Jamaica's modern history has been characterized by a political seesaw between the Jamaica Labour Party (JLP) and the People's National Party (PNP). The leadership and principles of these two parties have changed over time.
Due to illness, Bustamante semi-retired as the leader of the JLP in 1965. Hugo Shearer led the group to electoral victory in 1967 and remained Prime Minister of Jamaica until 1972. Though he retained control, problems of unemployment and inflation increased, and Shearer left leadership with a reputation for party infighting, corruption, and weak government.
The PNP followed Norman Manley throughout the 60s, but his death in 1969 left his son, Michael Manley, to lead the party. Michael was a charismatic leader, but also a socialist, and quickly began leading the PNP back toward its socialist roots, which his father had abandoned for political reasons in the 1950s.
Michael Manley's win in the 1972 elections meant change for Jamaica. He increased welfare benefits, but also cultivated friendships with socialists such as Cuba's Fidel Castro. In 1974 the government announced its conversion to socialism – much to the surprise of Jamaica's people.
Manley began to seize and nationalize Jamaica's largest businesses, but some private companies survived. Among the nationalized companies were bauxite mines; those that weren't nationalized were taxed heavily. In 1975 Manley actually visited Castro in Cuba.

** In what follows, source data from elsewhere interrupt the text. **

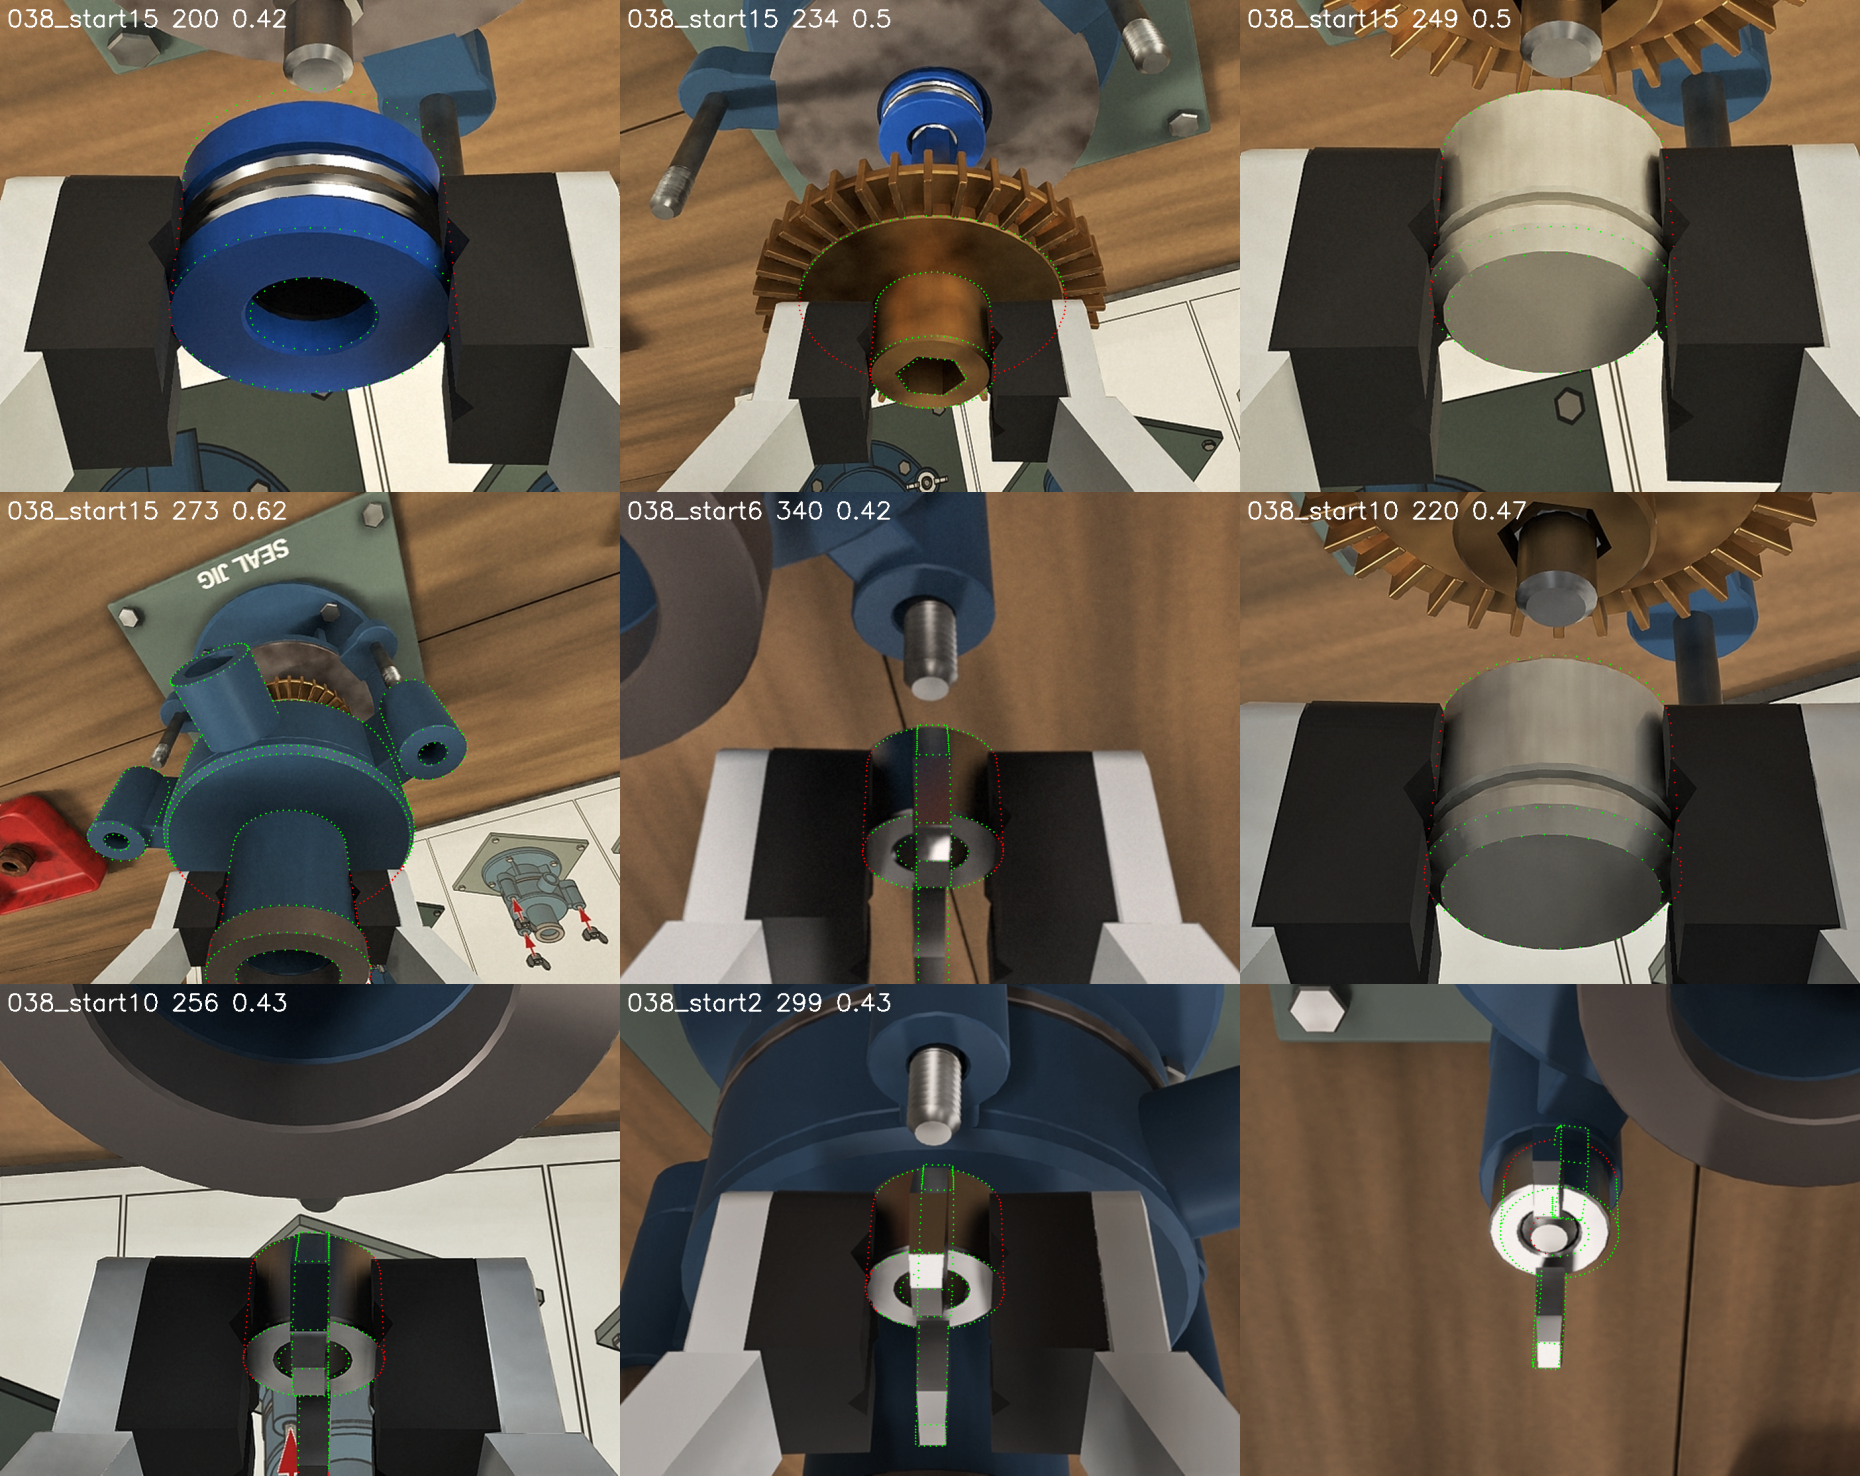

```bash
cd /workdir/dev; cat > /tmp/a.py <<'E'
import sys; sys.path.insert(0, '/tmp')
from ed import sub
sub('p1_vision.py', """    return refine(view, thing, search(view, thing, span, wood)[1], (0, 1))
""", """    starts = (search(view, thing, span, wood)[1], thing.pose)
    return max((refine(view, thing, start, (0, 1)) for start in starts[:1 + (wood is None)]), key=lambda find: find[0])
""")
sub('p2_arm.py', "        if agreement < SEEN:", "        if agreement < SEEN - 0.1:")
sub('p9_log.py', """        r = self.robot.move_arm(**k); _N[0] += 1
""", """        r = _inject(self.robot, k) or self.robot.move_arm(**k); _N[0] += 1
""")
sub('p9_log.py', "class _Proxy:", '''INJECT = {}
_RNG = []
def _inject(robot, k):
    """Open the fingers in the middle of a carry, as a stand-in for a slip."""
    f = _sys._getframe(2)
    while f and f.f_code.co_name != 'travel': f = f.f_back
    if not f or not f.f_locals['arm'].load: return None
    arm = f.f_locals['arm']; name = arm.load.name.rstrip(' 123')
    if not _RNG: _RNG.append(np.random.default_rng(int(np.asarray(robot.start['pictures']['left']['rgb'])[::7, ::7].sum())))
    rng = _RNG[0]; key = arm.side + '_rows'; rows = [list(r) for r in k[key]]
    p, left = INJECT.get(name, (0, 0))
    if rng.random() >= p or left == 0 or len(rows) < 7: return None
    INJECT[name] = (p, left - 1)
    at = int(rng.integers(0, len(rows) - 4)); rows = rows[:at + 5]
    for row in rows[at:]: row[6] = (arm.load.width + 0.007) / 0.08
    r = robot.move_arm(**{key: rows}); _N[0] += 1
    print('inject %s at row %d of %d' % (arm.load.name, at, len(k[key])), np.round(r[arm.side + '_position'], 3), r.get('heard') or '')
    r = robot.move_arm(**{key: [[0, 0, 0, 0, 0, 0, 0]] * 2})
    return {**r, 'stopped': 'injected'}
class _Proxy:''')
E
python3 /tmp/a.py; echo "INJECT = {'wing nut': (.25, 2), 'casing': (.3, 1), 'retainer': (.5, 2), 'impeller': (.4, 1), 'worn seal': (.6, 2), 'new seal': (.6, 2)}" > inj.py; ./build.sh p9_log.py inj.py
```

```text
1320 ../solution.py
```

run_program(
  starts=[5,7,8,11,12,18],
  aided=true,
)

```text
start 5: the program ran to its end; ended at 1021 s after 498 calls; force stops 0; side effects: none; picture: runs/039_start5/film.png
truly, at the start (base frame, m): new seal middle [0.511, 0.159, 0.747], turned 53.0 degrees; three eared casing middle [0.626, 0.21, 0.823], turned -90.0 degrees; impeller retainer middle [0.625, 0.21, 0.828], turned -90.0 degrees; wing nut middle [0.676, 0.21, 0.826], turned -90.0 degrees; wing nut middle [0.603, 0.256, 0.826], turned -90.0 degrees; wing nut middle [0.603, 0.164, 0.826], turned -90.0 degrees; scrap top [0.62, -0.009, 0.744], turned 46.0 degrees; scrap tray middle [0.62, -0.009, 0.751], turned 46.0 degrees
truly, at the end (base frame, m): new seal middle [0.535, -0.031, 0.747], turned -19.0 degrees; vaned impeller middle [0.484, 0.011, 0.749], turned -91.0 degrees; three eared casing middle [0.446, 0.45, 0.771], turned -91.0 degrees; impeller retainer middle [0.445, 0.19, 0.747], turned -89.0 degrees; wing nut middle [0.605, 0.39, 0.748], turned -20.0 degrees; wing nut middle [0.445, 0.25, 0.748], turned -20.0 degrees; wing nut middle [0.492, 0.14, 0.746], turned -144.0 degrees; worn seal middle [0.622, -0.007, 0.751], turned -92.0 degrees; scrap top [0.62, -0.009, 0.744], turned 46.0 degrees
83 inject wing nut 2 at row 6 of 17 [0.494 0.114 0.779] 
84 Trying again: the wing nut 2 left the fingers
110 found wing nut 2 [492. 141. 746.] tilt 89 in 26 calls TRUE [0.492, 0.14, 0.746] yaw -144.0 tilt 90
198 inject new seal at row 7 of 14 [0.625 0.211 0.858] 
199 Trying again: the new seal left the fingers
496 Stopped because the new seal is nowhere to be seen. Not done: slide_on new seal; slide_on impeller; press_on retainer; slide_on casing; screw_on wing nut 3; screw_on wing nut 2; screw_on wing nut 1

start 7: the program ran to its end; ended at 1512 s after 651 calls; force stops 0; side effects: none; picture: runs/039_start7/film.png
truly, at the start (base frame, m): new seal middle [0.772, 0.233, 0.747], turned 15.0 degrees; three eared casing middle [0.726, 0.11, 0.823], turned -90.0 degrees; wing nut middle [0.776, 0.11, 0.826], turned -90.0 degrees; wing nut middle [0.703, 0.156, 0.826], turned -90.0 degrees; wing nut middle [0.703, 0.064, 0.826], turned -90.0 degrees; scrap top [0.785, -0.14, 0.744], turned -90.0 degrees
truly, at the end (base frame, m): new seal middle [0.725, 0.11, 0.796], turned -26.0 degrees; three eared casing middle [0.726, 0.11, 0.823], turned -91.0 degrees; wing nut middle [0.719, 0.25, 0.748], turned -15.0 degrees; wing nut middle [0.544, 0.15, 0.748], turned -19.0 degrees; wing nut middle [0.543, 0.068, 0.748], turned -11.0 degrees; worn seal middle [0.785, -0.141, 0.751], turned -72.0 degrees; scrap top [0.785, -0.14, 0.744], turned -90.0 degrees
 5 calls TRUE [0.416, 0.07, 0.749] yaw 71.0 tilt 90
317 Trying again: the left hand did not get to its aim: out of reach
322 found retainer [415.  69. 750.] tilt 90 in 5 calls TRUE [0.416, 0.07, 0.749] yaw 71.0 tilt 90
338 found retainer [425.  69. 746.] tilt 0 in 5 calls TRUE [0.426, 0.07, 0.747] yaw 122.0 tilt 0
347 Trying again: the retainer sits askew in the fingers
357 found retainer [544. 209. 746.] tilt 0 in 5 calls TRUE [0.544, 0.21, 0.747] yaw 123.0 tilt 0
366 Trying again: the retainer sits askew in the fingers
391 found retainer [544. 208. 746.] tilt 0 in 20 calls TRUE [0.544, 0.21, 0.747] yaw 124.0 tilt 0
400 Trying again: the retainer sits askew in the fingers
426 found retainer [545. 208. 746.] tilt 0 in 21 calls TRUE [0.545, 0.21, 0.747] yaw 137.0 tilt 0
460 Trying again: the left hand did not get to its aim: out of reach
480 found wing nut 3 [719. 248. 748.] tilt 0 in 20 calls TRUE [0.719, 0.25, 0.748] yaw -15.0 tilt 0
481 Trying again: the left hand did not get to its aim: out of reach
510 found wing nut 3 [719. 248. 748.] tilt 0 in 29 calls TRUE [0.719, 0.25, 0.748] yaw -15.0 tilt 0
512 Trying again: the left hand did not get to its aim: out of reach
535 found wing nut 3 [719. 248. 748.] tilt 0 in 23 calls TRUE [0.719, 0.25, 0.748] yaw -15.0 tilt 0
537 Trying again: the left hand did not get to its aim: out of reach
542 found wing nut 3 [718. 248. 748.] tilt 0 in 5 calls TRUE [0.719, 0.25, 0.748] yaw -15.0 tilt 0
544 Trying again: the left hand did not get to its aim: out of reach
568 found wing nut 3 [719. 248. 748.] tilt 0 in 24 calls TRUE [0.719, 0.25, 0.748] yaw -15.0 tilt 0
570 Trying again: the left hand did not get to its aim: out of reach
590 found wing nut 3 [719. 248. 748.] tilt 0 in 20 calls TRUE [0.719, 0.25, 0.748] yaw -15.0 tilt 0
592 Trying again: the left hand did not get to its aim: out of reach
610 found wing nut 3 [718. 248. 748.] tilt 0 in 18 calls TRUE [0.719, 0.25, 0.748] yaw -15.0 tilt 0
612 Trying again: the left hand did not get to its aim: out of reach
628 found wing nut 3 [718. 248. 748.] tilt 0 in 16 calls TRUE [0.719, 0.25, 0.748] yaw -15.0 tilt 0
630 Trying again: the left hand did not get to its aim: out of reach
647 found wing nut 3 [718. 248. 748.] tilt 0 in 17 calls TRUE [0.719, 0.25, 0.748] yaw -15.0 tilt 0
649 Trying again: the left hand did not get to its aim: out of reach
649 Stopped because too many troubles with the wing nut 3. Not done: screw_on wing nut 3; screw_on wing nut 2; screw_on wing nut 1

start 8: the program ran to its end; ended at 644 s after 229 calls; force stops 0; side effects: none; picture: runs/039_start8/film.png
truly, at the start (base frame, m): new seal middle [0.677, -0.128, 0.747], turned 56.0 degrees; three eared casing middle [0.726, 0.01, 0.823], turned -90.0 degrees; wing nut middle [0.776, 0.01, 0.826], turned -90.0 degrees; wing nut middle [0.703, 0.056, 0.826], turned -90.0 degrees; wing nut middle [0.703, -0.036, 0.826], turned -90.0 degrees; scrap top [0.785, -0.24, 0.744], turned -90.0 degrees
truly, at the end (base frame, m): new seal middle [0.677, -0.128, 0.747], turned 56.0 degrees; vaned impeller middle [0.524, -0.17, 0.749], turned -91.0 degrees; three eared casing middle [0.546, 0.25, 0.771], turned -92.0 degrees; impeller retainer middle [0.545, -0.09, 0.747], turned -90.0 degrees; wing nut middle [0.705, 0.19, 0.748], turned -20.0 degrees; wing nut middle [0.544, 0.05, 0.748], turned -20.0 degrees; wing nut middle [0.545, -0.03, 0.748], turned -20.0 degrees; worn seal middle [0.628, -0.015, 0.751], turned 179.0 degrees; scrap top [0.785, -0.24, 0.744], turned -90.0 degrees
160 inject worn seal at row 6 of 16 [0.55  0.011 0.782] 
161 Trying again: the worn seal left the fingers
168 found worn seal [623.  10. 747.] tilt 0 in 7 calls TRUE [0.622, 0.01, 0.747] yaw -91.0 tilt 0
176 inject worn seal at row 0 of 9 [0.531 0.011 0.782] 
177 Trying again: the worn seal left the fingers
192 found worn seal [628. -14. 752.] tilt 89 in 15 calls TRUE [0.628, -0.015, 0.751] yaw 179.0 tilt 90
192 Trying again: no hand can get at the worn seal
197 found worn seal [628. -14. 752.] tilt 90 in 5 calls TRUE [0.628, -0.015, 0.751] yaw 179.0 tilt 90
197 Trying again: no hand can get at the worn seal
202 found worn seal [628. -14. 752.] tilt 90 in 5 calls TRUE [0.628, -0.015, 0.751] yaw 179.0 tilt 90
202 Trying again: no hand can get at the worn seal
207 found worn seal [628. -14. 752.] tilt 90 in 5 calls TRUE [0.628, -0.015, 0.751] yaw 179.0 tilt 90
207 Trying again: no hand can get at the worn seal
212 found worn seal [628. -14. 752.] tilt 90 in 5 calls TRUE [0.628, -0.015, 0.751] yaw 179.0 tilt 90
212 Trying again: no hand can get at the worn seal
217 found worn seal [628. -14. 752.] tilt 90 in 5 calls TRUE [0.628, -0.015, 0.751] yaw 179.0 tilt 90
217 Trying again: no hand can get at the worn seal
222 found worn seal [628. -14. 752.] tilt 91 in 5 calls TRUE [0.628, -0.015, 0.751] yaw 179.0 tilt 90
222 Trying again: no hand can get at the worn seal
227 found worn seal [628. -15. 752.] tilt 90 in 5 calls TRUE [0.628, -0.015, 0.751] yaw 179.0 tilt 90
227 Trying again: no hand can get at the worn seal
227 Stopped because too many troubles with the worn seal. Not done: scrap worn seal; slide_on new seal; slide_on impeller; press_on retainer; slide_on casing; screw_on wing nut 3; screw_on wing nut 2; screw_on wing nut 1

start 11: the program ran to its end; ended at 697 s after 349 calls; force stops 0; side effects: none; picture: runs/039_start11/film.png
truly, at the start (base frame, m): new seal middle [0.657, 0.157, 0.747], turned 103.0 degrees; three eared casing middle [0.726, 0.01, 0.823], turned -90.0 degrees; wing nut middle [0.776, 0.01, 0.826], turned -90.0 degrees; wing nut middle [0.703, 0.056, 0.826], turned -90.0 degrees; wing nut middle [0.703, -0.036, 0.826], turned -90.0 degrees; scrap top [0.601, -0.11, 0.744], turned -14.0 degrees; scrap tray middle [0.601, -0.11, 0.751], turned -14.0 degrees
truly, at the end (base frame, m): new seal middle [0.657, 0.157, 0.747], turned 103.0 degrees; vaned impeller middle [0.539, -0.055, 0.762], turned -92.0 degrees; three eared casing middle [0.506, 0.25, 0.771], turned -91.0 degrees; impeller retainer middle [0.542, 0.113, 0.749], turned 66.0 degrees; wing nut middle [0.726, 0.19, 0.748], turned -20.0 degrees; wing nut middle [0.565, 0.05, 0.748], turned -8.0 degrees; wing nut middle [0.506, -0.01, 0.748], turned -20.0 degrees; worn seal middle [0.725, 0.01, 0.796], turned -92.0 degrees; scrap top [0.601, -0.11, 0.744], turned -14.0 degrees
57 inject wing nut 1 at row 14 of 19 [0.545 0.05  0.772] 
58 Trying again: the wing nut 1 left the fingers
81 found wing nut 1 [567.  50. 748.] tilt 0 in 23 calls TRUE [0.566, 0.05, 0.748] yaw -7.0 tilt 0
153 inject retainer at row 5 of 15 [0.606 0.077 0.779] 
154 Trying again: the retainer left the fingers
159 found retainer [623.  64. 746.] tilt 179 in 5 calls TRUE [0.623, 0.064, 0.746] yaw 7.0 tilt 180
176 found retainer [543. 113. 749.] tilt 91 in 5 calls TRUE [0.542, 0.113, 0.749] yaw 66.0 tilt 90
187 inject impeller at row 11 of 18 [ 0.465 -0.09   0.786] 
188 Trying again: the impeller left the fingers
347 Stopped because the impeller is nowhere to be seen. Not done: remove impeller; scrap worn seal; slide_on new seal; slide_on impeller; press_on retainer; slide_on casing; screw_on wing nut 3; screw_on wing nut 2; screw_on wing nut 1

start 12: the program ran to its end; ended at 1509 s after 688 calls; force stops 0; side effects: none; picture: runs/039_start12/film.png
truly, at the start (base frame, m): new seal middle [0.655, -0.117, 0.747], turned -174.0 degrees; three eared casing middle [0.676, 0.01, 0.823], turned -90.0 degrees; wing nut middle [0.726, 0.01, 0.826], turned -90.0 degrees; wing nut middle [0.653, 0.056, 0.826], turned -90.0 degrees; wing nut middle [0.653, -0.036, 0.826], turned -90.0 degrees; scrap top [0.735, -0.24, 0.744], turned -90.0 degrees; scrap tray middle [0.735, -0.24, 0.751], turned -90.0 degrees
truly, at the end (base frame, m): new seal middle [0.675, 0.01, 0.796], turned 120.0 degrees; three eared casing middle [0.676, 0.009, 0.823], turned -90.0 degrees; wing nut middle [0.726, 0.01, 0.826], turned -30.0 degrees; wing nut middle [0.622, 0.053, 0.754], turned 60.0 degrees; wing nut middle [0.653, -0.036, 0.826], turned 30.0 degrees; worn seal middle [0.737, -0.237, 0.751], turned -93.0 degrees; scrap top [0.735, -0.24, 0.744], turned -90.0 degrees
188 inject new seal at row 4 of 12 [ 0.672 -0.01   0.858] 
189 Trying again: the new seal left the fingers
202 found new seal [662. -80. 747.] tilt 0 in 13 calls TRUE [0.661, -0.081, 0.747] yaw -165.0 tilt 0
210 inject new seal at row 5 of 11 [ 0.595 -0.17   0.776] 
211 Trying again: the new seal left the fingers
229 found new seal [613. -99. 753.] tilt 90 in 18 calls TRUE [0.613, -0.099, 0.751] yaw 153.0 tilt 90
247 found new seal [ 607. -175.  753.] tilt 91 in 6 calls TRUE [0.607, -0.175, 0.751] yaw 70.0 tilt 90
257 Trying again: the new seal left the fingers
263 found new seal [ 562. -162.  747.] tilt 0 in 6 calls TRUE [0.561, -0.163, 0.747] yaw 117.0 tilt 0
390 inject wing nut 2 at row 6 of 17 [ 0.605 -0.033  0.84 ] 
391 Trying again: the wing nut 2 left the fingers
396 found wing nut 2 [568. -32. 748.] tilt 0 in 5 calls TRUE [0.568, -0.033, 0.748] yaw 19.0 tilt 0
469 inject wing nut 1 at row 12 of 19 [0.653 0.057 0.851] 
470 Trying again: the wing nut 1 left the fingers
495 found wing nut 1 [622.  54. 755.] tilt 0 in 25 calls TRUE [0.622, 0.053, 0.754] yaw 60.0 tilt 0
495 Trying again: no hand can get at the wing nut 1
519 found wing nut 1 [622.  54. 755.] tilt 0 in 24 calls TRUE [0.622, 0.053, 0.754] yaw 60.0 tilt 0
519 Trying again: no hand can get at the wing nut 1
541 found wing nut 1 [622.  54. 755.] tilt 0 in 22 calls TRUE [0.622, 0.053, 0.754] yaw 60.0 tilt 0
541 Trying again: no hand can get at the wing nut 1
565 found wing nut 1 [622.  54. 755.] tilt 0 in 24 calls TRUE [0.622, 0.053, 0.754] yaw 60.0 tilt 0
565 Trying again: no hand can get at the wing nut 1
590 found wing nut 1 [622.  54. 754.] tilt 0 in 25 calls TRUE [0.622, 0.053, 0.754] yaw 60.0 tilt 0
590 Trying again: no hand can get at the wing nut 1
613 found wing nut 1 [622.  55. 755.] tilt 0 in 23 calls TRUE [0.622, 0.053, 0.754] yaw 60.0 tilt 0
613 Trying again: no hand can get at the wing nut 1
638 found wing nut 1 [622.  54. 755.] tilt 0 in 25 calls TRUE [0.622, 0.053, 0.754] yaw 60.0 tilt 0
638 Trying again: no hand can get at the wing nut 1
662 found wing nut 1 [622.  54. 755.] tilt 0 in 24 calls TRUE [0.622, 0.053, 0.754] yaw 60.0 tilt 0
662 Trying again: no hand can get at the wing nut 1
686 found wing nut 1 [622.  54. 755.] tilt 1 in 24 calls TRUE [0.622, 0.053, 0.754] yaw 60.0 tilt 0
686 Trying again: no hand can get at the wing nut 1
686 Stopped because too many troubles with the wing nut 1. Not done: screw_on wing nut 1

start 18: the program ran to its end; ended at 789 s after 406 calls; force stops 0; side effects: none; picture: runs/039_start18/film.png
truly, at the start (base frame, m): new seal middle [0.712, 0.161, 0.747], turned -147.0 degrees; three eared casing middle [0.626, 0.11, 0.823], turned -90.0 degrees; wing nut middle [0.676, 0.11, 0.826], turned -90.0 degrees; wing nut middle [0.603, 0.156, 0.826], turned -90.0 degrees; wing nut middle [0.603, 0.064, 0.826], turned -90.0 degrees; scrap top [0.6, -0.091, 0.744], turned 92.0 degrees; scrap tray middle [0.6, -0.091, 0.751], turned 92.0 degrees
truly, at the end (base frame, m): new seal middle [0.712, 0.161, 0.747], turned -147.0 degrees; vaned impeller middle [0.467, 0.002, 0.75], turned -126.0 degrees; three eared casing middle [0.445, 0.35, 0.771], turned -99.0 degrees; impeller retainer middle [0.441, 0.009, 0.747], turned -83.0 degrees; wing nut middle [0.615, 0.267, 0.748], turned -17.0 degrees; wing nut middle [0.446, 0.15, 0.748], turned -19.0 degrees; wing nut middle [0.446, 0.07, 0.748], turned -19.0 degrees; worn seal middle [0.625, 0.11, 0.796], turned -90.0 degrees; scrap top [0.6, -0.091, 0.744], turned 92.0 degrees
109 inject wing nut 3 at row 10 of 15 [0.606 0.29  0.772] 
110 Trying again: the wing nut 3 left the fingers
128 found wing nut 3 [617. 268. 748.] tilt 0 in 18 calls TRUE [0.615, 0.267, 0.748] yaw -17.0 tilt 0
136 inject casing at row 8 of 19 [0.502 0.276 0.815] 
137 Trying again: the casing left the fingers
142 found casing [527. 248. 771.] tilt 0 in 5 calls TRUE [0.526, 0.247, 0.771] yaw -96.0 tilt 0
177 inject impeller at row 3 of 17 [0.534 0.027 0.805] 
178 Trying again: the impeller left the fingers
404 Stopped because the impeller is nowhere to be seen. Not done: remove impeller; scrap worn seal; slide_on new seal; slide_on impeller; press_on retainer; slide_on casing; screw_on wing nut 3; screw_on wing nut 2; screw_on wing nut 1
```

The economy took an extreme downturn under Manley's government. In the meantime, Edward Seaga had taken control of the JLP. The rivalry between Manley and Seaga drove much of Jamaica's politics. The elections in 1976 were the first in which the two opposing political parties offered completely different policies, and different economic groups chose opposing sides in the political arena.
Unskilled workers and the unemployed voted for the PNP in these elections, while professionals and white-collar workers supported the JLP, whose platform was strongly against socialism. In these elections, however, the PNP won a strong victory. The following year Jamaica's economic crisis drove the government to ask for international assistance and the party began its return to a more moderate stance.
In 1980 Seaga and the JLP were voted into power by citizens who were more than ready for an end to their economic strife. Though there were improvements on the island in the early 80s, Jamaicans again voted for change in 1989 by electing Manley to power again. Manley had run on the platform that he'd learned from his mistakes, and took a third and unprecedented term as Prime Minister.
During the 1980s Jamaica became an important ground for drug trafficking between South America and the U.S. Jobs and foreign currency flowed into Jamaica as a result of this trade, and the government was either unwilling or unable to fight this "industry."
In 1992 Manley was forced to retire for health reasons, and P.J. Patterson stepped in as his successor. Patterson called an early election in 1993 to capitalize on an economic upswing, and became Jamaica's first "black" Prime Minister after playing on his race during the campaign to gain support - Seaga was Lebanese.
Jamaica's struggles with violence increased throughout the 90s, and the police were hardly a help. Their brutality was well-known, and they were accountable for more than a third of Jamaica's murders. Still, the 1997 elections showed the Jamaicans' continued support for Patterson and the PNP. Patterson was again elected in 2002. In 2006 he stepped down, and in March a newly-elected president of the PNP took control of Jamaica. Portia Simpson Miller became the first female Prime Minister of Jamaica after being involved in politics since the 1970s. Elections are scheduled for 2007.
Jamaica's situation looks hopeful, and political power has stayed in the hands of the PNP for more than a decade. However, the economy has been an important factor in Jamaica's most recent history.